He snorted. “Like you should talk. You and your eye patch and the stage blowing up like a landmine in your face.”

“It all worked out okay.”

Louis doesn’t get angry often. The only time I remember him being genuinely pissed off was around Megaton and all the bullshit that went on with them. But he shouted at me right then. “Goddammit, Daron!”

I shrank down, cradling my beer. “What? What’d I say?”

“It sure as hell did not work out okay! That’s how Ziggy got hooked on painkillers and why we almost lost him for good!” He hadn’t stood up but he’d turned to face me in his chair and stabbed at me with a finger. “Don’t you fucking take all this for granted. Your life, your health, the people around you, life is fucking fragile and I’ll be damned if—” He cut himself off then, rubbing his eyes and shaking his head, his unkempt salt and pepper hair flying.

I turned the empty beer bottle in my fingers. “I didn’t know you felt so strongly about Ziggy.”

“And you. Come on, Daron, play dumb. I haven’t known you as long as Remo but I was on that B tour where he brought you along like a mascot and you ended up stealing the show.”

“I did not steal the show.”

“Suit yourself.” He shrugged like that only proved what he was saying.

“Okay, but seriously, you can’t compare me to your own kids–”

“Yes, I can. Old fucks like me may have seen it all and be jaded as shit, but you, Ziggy, maybe you don’t realize how young you are.”

“And being young earns us extra awwww-points from jaded old fucks like you?” I asked. “I’m not being argumentative, by the way, I’m really trying to understand this.”

Louis looked at me and nodded. “Yes.”

“Yes?”

“Yes. You being young, talented little shits gets jaded old fucks like me going. I didn’t sleep right for a month after that last tour ended like it did.”

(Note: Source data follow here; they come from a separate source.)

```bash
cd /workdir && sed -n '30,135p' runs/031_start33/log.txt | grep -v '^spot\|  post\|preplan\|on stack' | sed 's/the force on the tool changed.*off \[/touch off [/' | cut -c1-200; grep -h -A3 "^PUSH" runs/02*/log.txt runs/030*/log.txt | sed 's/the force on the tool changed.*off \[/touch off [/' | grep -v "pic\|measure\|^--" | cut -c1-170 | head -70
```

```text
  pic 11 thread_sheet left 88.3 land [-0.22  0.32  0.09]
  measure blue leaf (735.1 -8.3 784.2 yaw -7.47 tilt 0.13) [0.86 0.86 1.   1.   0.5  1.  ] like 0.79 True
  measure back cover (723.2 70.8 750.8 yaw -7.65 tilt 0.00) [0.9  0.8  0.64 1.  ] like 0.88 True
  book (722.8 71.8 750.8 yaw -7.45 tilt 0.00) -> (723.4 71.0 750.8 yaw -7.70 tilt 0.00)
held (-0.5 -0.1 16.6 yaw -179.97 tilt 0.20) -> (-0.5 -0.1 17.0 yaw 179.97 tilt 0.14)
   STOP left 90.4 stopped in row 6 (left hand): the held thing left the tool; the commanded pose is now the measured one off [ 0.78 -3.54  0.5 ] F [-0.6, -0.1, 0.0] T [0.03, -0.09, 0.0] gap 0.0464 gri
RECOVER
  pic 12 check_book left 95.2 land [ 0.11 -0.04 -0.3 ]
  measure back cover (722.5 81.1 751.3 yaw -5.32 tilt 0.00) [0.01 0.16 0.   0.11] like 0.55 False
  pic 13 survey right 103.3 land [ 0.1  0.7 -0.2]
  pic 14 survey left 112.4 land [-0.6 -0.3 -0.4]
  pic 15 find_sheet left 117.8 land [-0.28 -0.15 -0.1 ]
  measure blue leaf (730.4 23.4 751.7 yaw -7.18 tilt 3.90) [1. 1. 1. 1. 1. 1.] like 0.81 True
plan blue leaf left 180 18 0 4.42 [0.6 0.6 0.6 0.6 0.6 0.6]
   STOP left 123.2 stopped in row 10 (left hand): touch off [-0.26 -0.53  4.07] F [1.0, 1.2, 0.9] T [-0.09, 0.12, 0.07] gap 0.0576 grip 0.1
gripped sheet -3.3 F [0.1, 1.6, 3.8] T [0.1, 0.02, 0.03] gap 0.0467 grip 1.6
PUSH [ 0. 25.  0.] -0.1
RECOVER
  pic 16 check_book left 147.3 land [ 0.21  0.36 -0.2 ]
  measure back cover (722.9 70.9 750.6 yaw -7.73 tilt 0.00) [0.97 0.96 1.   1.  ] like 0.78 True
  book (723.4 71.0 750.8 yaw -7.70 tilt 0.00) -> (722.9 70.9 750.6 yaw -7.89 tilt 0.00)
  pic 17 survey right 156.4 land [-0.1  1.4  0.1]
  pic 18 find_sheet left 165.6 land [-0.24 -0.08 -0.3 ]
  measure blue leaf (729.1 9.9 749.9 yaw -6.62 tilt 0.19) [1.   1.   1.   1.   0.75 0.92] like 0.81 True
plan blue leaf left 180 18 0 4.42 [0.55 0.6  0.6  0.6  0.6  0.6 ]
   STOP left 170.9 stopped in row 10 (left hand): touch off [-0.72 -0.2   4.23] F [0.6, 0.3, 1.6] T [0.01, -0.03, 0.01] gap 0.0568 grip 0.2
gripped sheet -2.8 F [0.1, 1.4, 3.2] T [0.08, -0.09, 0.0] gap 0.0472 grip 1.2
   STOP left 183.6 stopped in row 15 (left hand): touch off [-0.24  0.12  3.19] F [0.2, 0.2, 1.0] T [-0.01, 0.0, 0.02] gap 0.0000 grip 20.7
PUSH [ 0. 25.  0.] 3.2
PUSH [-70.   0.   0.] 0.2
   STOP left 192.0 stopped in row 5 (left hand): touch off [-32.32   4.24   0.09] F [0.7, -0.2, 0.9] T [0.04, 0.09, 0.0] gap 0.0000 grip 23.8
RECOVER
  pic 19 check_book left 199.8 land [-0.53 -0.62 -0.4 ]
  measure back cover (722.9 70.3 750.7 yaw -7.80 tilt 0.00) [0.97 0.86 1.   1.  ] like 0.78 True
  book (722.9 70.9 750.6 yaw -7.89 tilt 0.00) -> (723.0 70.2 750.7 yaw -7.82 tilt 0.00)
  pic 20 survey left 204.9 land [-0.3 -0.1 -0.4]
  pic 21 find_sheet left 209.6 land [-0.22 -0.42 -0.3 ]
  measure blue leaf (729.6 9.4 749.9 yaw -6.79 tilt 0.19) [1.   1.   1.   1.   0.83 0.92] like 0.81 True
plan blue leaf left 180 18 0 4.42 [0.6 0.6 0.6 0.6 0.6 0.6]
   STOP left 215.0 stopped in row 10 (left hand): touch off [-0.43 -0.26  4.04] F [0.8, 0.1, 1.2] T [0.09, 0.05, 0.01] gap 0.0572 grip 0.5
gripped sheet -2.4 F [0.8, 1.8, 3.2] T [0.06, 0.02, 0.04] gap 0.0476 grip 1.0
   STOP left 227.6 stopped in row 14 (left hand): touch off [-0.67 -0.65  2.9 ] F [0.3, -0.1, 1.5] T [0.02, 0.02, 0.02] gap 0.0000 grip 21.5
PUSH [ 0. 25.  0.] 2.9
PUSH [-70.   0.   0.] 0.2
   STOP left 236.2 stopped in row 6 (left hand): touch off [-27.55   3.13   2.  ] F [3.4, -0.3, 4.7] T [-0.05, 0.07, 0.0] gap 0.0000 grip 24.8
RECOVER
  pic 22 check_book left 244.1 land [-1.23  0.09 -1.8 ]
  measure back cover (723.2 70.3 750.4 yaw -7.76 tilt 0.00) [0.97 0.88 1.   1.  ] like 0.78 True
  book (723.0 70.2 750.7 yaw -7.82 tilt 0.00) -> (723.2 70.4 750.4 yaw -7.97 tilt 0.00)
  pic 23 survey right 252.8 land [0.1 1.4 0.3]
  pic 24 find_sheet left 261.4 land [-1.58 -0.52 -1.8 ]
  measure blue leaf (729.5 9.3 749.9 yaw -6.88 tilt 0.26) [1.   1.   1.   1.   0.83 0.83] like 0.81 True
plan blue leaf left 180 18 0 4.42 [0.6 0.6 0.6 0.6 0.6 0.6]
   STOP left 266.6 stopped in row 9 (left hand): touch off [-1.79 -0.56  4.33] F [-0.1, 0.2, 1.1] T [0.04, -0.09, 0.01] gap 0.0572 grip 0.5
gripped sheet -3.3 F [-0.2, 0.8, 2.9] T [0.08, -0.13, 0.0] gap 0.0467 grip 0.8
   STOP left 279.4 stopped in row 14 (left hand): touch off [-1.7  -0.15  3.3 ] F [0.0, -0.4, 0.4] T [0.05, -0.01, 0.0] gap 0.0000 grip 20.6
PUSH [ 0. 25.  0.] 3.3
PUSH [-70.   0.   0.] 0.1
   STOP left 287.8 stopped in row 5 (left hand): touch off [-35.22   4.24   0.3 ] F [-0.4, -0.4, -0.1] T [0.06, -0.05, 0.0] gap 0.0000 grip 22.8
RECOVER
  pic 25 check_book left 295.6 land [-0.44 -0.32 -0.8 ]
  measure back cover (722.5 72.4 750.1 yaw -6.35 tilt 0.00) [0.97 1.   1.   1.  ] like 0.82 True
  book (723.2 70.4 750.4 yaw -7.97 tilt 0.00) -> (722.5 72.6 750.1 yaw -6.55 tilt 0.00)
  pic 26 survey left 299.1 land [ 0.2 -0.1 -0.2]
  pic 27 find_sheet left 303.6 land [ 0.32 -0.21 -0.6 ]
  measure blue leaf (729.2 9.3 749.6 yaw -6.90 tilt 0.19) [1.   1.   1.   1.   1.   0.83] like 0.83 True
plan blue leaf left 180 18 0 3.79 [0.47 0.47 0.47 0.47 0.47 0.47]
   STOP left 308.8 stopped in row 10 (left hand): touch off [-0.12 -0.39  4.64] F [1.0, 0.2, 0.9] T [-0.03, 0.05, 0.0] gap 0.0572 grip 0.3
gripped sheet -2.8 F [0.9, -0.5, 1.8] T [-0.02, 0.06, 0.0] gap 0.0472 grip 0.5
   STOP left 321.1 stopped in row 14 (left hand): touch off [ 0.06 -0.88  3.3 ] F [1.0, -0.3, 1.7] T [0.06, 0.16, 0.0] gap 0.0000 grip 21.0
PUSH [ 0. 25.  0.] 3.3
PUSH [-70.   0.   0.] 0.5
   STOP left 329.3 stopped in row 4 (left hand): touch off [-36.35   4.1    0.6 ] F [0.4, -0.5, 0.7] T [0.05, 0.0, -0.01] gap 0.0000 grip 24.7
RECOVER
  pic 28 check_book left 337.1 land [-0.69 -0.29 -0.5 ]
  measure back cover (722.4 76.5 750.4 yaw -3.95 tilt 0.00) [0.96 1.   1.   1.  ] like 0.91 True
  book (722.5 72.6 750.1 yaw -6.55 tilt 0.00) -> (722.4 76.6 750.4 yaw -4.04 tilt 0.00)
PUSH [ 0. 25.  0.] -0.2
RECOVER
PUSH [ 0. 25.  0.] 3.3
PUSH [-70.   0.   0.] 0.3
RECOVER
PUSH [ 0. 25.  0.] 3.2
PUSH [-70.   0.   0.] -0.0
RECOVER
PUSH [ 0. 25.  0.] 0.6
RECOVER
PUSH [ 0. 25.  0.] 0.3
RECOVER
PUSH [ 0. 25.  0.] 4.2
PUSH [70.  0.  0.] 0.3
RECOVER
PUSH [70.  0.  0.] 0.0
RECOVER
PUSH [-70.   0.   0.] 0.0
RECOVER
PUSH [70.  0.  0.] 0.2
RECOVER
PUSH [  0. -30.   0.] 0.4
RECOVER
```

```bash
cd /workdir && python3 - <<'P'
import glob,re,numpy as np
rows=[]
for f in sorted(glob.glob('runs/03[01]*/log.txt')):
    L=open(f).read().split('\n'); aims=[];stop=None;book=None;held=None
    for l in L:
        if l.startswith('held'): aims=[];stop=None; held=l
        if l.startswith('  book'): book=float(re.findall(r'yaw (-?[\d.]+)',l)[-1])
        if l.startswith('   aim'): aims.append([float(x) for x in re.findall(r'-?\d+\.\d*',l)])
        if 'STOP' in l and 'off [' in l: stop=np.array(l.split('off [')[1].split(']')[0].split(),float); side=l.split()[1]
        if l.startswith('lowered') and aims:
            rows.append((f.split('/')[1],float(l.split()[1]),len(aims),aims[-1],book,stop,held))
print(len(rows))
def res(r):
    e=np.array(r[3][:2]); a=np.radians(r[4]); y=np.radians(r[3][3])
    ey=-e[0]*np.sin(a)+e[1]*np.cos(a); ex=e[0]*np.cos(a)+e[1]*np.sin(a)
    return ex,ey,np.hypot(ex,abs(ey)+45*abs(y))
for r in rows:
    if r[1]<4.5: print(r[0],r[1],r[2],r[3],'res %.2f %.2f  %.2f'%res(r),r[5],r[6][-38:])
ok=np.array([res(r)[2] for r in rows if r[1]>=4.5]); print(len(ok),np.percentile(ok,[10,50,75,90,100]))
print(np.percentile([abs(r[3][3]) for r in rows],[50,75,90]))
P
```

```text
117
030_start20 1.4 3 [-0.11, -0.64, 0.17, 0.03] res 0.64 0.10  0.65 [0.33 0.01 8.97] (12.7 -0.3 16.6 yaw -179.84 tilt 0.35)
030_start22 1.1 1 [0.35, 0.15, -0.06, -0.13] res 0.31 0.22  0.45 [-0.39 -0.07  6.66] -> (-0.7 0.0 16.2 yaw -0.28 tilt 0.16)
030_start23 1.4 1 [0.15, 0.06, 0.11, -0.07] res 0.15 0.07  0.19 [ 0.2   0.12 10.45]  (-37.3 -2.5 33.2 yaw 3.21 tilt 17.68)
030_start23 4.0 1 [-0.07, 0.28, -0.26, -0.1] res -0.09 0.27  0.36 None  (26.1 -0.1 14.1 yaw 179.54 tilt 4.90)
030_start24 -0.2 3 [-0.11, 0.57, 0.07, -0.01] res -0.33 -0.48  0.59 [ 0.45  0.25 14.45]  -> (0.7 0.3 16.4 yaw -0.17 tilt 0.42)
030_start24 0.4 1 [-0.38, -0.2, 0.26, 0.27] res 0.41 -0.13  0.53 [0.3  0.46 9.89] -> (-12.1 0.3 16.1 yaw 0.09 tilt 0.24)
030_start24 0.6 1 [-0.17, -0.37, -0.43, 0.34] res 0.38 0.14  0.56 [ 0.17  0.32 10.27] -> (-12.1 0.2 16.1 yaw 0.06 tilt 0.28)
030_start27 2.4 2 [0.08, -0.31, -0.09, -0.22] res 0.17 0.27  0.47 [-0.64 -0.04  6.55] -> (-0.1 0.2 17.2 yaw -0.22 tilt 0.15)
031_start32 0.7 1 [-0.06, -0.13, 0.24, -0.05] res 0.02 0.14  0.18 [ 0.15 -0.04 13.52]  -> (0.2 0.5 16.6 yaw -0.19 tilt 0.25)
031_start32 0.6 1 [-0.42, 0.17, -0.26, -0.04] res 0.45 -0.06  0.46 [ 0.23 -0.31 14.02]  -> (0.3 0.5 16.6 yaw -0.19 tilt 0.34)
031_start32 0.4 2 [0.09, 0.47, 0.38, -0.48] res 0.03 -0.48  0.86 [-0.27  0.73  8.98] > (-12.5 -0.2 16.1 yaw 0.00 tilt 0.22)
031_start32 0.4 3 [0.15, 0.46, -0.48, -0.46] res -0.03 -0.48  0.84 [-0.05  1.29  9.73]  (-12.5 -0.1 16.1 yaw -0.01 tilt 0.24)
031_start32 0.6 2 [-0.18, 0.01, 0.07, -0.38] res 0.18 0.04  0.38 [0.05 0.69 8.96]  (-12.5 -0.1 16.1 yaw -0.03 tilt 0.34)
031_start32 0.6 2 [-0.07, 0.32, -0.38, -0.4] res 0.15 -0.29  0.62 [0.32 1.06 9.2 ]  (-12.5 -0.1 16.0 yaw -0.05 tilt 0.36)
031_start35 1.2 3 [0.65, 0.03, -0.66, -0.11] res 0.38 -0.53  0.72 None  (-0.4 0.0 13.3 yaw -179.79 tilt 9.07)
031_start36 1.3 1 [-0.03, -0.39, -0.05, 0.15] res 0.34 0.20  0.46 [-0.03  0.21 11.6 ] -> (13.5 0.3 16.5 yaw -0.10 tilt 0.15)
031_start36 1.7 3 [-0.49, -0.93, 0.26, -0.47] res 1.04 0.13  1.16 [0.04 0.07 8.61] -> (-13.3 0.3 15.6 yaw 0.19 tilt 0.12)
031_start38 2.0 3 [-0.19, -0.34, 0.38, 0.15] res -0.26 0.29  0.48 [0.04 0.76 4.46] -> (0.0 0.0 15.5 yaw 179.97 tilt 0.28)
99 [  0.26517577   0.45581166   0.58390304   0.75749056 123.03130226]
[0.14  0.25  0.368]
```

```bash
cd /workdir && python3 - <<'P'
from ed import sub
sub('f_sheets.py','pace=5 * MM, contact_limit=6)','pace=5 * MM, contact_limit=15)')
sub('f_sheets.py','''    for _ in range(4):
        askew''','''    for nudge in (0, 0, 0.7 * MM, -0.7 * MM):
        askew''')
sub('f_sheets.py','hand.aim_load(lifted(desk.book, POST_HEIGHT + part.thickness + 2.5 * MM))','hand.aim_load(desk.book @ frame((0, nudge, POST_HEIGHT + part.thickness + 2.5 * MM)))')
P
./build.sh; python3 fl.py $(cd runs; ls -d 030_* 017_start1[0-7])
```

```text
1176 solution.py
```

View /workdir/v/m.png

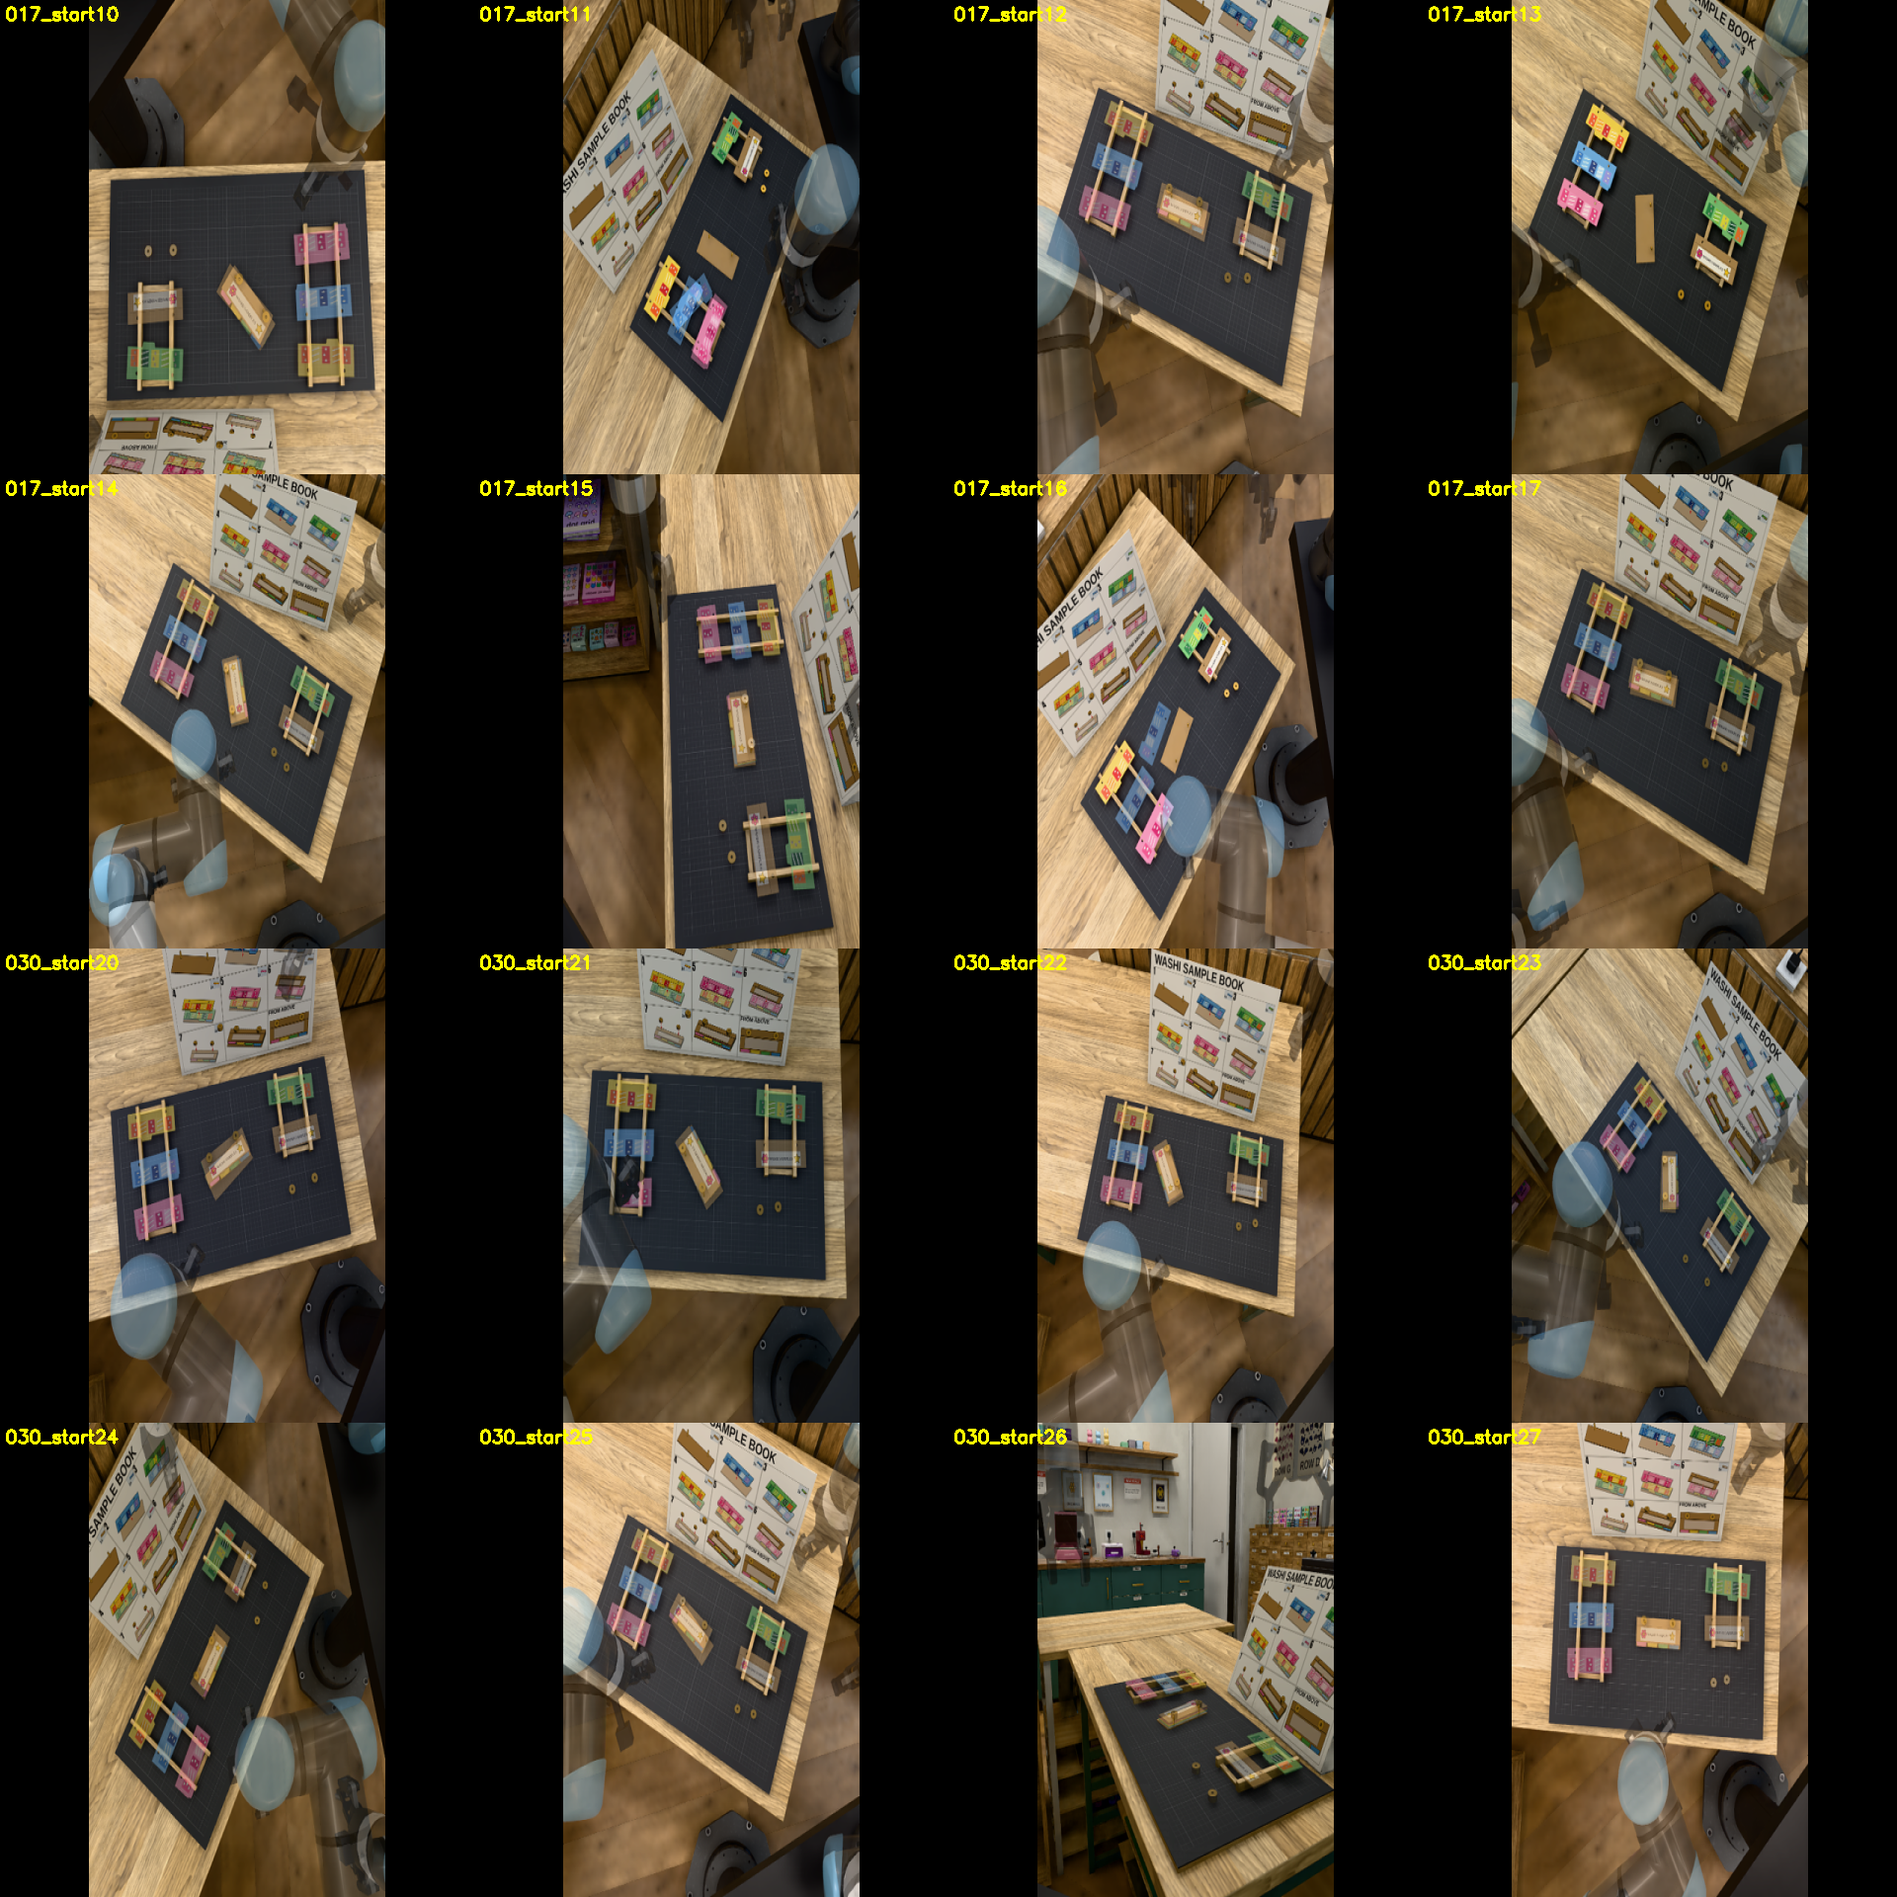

“Wow. I didn’t realize.” I knew I had been a wreck after everything that had happened and then the sudden way things got cut off, but it hadn’t occurred to me that Louis or anyone else had felt that way. “I’m sorry. I guess…everybody was really affected by it.”

“I’ll say.”

“I didn’t mean to say the explosion wasn’t bad, or that we just laughed it off.” I looked toward the stage, the instruments and risers sitting alone and empty. “I guess what I mean is…I hope someday I can laugh it off. That put me on a pretty crappy spiral downward. But maybe…maybe it’ll be over soon.”

“Maybe what’ll be over soon?” Louis looked at me, puzzled.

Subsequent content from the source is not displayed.